Describe the action of thin converging and thin diverging lenses on a parallel beam of light

Cambridge IGCSE Physics - Thin Lenses

Thin Lenses

This section explores the behavior of thin converging and diverging lenses when a parallel beam of light passes through them. We will cover the principles of refraction and how lenses manipulate light to focus or spread it.

Converging Lenses

Action on a Parallel Beam of Light

A converging lens is thicker in the middle than at the edges. When a parallel beam of light strikes a converging lens, the rays are refracted (bent) towards a single point on the other side of the lens. This point is called the focal point (F). The distance from the lens to the focal point is the focal length (f).
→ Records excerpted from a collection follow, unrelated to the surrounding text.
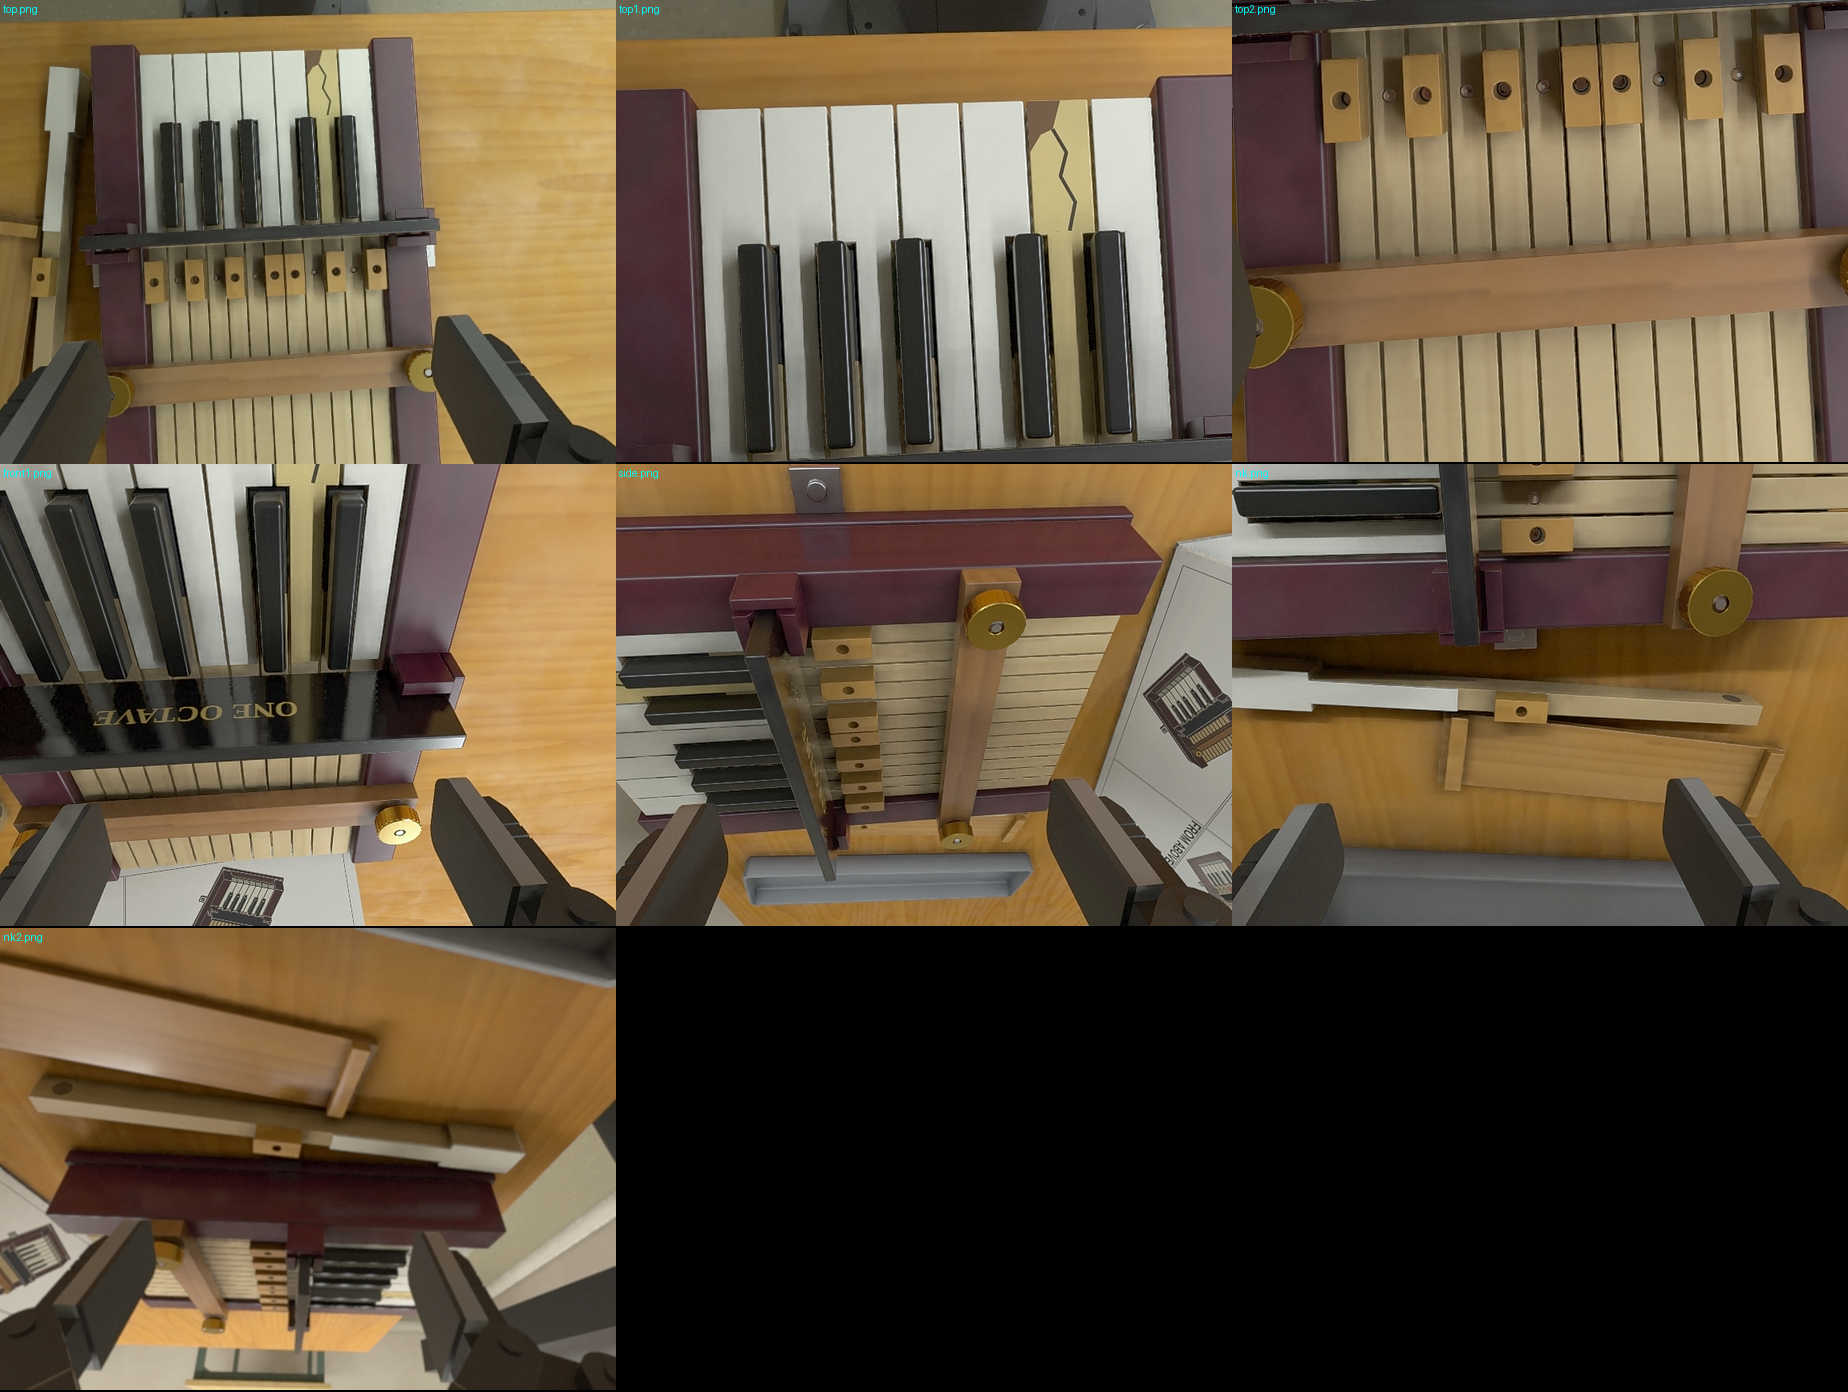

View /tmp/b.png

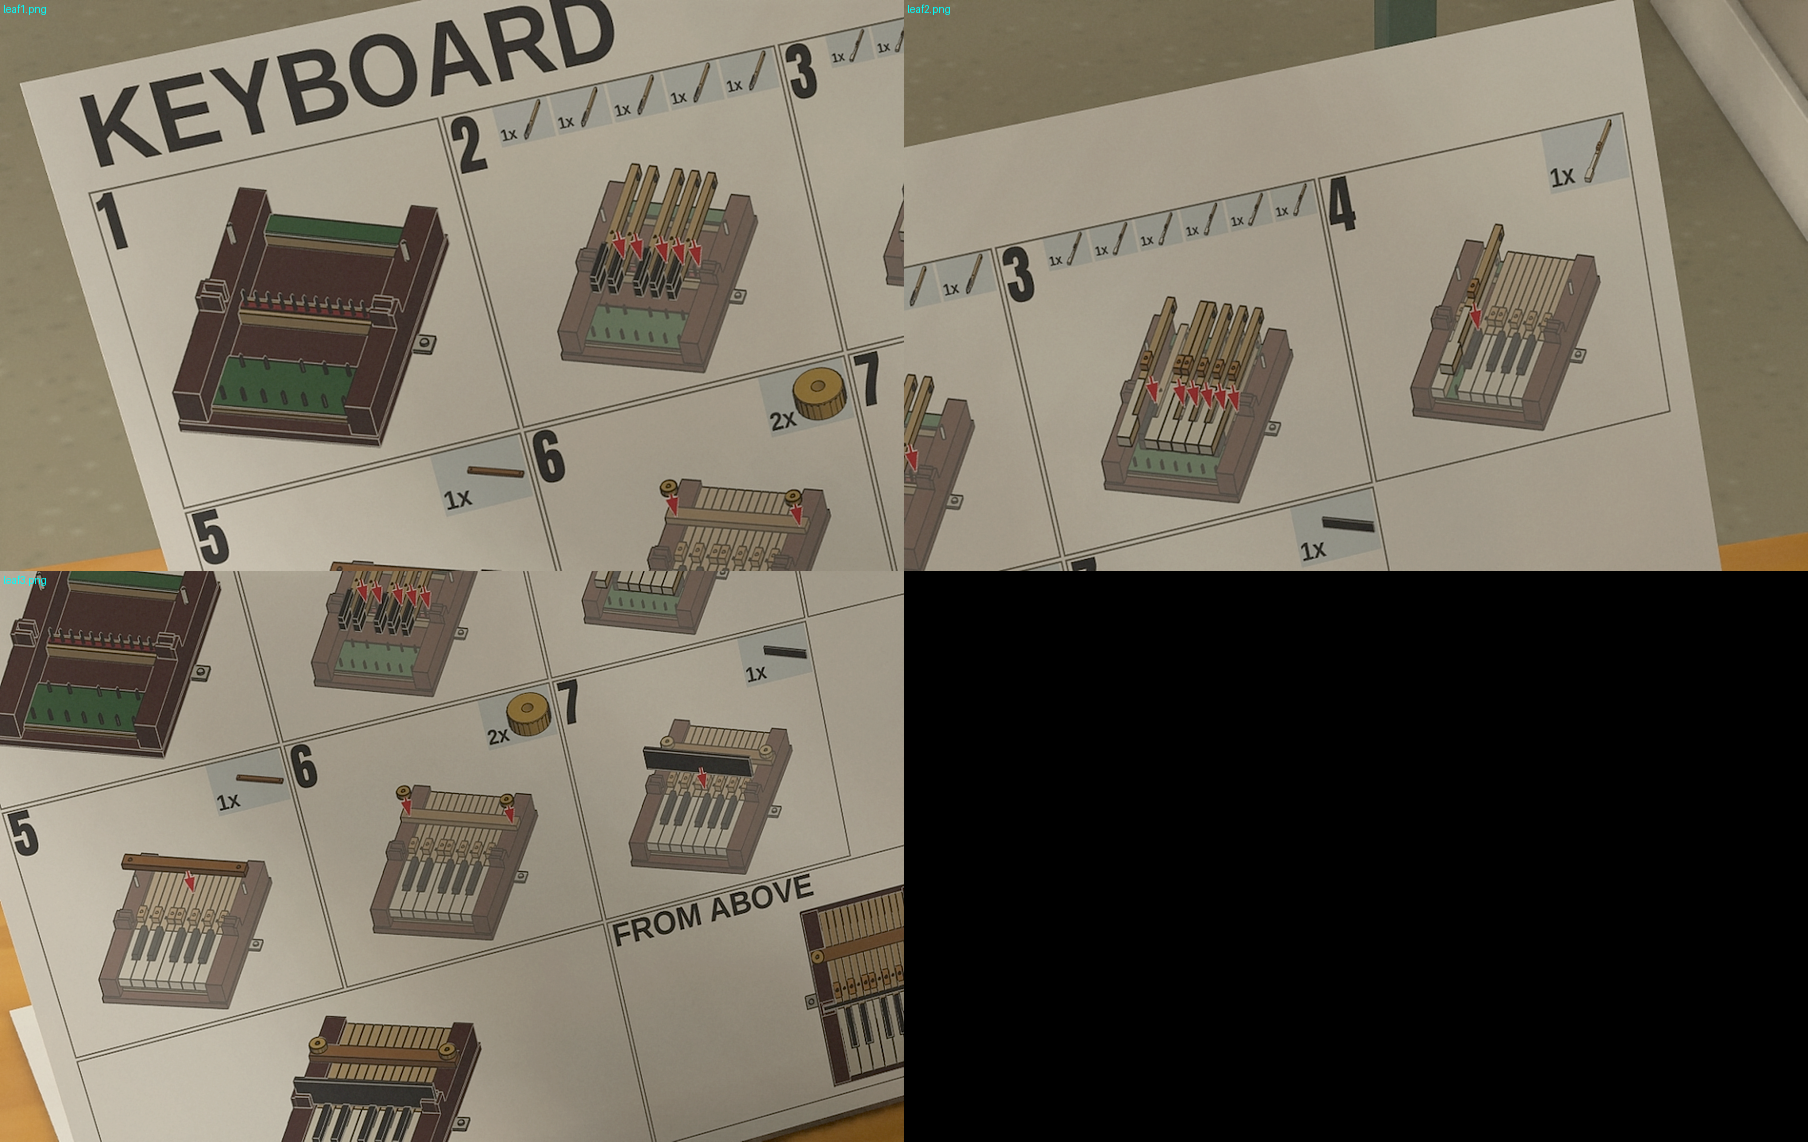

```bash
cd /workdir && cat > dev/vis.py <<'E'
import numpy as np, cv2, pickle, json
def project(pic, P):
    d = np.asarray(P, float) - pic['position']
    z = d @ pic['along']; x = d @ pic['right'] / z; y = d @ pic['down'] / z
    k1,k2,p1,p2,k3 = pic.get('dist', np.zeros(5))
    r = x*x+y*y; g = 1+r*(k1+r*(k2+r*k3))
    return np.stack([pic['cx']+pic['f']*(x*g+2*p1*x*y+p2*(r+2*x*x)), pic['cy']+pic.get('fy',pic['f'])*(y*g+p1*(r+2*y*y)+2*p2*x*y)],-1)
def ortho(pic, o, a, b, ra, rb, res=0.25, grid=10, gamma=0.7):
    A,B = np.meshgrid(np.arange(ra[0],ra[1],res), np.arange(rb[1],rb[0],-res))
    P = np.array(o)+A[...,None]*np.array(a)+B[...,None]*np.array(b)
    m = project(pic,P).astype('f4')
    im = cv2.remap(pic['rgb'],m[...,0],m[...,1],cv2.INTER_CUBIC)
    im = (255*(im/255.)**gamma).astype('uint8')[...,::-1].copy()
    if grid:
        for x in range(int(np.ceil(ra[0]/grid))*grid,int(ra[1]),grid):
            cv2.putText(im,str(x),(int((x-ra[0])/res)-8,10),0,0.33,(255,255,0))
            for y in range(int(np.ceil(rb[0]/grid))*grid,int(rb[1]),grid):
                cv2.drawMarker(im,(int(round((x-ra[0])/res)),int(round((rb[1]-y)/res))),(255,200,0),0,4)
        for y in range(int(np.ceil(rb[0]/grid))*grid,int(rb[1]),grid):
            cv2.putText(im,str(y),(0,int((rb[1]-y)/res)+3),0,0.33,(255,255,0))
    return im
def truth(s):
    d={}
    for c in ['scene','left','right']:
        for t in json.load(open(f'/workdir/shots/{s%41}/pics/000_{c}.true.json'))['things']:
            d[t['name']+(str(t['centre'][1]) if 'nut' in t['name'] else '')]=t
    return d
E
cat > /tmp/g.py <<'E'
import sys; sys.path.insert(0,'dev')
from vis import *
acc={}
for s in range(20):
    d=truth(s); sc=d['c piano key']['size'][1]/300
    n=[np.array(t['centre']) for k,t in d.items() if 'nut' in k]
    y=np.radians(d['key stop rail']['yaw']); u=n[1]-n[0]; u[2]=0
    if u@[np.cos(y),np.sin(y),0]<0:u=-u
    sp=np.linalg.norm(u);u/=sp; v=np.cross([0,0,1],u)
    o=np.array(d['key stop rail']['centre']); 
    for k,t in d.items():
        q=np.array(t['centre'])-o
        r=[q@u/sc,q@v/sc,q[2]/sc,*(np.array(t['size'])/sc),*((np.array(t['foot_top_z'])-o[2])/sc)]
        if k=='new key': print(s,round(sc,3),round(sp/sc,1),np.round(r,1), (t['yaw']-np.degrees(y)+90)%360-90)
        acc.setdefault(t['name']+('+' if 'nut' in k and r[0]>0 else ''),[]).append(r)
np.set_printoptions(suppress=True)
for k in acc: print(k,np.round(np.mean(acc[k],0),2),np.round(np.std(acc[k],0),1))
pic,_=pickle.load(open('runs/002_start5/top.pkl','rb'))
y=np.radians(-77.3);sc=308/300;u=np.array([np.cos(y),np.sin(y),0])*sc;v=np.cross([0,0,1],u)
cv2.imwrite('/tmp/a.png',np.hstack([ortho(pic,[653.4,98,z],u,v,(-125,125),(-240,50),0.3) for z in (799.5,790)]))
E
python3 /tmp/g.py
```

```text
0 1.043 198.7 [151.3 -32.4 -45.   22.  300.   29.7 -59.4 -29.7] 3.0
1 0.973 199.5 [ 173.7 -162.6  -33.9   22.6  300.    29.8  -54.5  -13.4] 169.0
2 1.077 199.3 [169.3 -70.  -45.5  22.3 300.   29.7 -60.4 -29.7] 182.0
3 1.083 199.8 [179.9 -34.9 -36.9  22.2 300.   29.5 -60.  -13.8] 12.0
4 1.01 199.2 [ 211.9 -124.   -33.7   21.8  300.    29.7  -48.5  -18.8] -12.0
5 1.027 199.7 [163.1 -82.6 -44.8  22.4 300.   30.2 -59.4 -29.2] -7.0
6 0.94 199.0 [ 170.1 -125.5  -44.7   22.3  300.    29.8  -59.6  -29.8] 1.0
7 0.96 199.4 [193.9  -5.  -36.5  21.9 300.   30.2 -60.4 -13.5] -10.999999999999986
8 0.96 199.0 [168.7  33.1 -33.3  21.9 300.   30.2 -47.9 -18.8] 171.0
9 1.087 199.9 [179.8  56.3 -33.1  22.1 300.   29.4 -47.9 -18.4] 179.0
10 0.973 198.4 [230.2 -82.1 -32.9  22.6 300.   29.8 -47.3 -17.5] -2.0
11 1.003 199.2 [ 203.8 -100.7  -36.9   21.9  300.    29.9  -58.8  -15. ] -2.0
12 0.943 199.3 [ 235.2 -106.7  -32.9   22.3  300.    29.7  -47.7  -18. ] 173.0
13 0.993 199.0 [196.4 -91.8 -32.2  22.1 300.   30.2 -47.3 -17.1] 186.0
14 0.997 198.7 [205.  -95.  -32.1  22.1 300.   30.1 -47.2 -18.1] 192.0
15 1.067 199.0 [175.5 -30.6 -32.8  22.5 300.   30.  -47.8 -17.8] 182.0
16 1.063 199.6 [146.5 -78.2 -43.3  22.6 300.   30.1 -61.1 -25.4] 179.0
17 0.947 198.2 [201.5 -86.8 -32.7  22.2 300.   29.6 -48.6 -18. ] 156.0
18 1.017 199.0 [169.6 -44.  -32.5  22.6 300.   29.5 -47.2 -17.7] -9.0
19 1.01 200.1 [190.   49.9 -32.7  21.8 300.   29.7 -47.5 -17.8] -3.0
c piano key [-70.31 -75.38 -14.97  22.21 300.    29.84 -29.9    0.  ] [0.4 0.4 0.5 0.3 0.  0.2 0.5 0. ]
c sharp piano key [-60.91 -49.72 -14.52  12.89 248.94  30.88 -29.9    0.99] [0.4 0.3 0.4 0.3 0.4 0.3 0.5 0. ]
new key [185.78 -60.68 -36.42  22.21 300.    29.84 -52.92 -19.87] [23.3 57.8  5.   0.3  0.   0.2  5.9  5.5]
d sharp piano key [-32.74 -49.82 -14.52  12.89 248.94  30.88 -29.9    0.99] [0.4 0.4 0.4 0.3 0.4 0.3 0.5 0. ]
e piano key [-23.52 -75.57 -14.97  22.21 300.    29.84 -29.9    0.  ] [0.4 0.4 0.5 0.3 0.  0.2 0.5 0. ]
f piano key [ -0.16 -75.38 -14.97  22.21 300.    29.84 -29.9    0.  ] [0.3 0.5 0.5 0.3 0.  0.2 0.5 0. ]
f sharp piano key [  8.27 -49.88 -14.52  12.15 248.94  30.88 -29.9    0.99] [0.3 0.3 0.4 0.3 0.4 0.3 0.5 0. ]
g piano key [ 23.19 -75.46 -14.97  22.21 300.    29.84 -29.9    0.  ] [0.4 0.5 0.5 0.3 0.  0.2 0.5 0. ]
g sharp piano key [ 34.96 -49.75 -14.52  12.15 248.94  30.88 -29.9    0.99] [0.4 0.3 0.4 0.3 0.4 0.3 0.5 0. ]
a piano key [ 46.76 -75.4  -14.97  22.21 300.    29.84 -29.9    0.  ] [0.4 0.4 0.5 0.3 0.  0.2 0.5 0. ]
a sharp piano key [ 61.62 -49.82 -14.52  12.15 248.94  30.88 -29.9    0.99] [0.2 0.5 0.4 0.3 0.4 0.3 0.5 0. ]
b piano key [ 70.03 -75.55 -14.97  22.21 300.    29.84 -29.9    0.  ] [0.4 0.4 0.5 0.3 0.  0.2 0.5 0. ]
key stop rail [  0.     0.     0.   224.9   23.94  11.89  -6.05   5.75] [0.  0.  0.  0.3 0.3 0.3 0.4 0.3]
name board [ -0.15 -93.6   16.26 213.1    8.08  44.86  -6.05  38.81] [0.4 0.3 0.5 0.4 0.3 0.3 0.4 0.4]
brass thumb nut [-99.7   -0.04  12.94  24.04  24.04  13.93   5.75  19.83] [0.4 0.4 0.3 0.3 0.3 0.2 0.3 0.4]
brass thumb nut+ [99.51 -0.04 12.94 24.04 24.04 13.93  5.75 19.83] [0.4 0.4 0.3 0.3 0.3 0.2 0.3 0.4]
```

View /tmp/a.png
Suggested diagram: A parallel beam of light entering a converging lens and converging to a focal point.

The path of light rays passing through a converging lens can be visualized as follows:

Rays parallel to the principal axis are refracted towards the principal axis, passing through the focal point.
Rays passing through the center of the lens are not refracted.
Rays passing through the edge of the lens are refracted outwards.

Focal Length and Object Distance

The relationship between the focal length (f), the object distance (u), and the image distance (v) for a thin lens is given by the lens formula:

$$ \frac{1}{f} = \frac{1}{u} + \frac{1}{v} $$

Where:

f is the focal length of the lens (in meters).
u is the distance of the object from the lens (in meters).
v is the distance of the image from the lens (in meters).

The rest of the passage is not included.